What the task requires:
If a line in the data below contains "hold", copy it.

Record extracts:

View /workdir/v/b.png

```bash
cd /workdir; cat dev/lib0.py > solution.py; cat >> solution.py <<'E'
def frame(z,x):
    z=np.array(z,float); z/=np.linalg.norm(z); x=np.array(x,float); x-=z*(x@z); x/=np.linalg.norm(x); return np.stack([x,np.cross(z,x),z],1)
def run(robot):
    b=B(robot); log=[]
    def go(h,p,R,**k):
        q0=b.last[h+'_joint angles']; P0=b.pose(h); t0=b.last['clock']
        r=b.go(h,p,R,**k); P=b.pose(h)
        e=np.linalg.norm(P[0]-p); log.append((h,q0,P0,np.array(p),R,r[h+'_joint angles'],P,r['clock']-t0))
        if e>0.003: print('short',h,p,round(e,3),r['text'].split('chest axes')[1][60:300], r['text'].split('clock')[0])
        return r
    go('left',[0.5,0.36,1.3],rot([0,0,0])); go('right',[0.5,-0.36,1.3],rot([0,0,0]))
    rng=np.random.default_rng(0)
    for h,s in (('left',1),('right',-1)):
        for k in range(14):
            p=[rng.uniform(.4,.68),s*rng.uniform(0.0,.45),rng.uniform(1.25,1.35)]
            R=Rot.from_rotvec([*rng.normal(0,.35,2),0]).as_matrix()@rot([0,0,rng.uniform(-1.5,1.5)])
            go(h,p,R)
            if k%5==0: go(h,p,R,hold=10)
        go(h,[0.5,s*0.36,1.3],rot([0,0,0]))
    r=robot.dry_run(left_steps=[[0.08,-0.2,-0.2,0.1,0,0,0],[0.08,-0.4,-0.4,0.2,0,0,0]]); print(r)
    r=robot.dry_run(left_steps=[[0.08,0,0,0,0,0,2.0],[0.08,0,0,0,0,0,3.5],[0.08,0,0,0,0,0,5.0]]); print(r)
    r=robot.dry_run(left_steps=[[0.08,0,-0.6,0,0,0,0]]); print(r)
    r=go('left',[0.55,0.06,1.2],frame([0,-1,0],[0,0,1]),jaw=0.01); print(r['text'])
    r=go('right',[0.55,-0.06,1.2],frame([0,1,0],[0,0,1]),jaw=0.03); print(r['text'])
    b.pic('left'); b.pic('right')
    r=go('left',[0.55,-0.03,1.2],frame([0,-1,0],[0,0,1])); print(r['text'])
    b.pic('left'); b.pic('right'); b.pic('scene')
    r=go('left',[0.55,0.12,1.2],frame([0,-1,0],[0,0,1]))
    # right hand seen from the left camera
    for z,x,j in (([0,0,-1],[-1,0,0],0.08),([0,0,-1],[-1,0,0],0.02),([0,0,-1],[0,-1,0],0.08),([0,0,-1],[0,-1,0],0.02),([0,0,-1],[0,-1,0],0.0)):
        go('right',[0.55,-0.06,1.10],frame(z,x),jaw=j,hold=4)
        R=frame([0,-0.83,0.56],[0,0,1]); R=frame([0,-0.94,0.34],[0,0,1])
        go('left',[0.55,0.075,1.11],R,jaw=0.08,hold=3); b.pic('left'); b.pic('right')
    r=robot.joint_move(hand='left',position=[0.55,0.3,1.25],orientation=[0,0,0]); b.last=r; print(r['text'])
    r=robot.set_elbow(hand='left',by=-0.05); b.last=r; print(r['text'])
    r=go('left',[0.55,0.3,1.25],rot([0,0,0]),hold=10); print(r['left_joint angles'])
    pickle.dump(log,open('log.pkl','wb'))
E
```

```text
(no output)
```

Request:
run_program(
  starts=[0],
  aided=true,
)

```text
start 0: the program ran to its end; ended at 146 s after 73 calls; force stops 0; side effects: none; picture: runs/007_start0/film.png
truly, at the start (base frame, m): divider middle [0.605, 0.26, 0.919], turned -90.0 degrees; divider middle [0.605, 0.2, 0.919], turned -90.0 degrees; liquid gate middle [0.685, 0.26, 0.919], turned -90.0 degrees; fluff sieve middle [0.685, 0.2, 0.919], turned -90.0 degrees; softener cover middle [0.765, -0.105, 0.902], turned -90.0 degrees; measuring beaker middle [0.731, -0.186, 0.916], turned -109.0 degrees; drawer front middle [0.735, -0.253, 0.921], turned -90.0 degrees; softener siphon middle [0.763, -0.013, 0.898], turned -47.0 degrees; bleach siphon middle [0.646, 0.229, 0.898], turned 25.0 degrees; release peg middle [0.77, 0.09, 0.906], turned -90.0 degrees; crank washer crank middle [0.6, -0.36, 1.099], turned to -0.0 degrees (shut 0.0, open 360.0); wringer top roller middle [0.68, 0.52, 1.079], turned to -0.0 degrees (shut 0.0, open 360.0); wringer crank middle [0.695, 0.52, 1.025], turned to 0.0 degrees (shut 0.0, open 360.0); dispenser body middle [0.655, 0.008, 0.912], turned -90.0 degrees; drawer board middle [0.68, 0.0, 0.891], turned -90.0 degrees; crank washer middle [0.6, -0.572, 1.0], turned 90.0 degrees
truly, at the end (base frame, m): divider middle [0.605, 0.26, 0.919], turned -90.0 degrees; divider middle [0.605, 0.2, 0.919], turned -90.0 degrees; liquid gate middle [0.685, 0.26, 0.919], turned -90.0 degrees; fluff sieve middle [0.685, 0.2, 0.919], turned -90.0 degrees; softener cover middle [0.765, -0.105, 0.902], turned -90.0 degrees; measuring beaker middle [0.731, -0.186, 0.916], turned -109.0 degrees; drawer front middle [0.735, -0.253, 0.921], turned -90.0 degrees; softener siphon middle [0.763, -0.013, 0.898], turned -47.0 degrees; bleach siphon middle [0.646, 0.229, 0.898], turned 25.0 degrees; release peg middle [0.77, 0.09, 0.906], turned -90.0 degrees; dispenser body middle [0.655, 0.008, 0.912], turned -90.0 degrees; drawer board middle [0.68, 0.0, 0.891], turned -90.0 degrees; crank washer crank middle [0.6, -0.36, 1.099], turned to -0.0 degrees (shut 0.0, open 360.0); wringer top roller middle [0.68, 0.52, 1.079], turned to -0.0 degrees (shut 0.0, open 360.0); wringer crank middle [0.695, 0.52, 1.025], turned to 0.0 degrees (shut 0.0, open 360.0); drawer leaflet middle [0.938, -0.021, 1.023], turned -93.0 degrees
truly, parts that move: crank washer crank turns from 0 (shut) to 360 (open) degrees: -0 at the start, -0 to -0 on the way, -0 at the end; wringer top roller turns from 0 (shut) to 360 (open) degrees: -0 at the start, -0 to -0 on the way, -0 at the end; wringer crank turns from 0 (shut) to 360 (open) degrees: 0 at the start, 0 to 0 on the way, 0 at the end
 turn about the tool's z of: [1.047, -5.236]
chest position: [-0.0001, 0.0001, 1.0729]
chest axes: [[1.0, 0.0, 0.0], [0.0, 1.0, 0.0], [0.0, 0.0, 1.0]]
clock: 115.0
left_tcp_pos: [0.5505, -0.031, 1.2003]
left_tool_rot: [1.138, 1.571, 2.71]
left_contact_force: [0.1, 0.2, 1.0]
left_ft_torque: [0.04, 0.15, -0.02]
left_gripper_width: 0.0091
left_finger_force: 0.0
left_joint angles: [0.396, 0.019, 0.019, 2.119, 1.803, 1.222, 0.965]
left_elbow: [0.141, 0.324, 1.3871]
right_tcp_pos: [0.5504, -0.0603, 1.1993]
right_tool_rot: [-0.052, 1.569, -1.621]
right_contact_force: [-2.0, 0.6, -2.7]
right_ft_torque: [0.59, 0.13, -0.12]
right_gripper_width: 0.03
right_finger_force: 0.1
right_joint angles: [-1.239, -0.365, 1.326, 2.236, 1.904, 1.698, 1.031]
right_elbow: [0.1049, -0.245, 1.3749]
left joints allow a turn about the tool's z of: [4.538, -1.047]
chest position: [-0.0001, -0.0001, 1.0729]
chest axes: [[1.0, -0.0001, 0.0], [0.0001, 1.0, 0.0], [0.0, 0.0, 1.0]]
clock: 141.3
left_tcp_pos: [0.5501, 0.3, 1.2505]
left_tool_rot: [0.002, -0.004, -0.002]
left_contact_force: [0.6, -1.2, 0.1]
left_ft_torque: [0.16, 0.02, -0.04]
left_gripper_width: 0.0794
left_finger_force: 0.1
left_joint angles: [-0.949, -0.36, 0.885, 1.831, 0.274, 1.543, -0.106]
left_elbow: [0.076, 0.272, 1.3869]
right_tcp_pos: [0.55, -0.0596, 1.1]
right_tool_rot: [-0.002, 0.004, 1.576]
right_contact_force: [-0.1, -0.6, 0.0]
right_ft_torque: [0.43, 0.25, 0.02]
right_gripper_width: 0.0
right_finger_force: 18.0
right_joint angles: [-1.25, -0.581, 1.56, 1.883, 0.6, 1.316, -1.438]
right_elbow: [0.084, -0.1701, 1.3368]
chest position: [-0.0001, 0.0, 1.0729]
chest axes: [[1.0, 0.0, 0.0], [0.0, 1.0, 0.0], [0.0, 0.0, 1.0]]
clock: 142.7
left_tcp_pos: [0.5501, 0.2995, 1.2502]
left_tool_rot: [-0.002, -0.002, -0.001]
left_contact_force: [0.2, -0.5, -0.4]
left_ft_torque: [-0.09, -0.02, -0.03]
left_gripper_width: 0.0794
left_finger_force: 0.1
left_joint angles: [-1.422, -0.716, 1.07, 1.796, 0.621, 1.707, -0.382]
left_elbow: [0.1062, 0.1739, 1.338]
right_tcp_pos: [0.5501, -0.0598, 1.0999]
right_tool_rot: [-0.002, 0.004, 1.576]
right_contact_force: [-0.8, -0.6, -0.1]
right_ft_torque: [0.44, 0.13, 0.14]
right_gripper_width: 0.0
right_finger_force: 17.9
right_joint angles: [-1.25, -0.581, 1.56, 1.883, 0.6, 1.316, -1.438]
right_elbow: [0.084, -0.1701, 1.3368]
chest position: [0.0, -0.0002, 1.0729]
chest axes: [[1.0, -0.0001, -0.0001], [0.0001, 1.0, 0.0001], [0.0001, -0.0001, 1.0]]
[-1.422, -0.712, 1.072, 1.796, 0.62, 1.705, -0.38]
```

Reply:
            if k%5==0: go(h,p,R,hold=10)
        go('right',[0.55,-0.06,1.10],frame(z,x),jaw=j,hold=4)
        go('left',[0.55,0.075,1.11],R,jaw=0.08,hold=3); b.pic('left'); b.pic('right')
    r=go('left',[0.55,0.3,1.25],rot([0,0,0]),hold=10); print(r['left_joint angles'])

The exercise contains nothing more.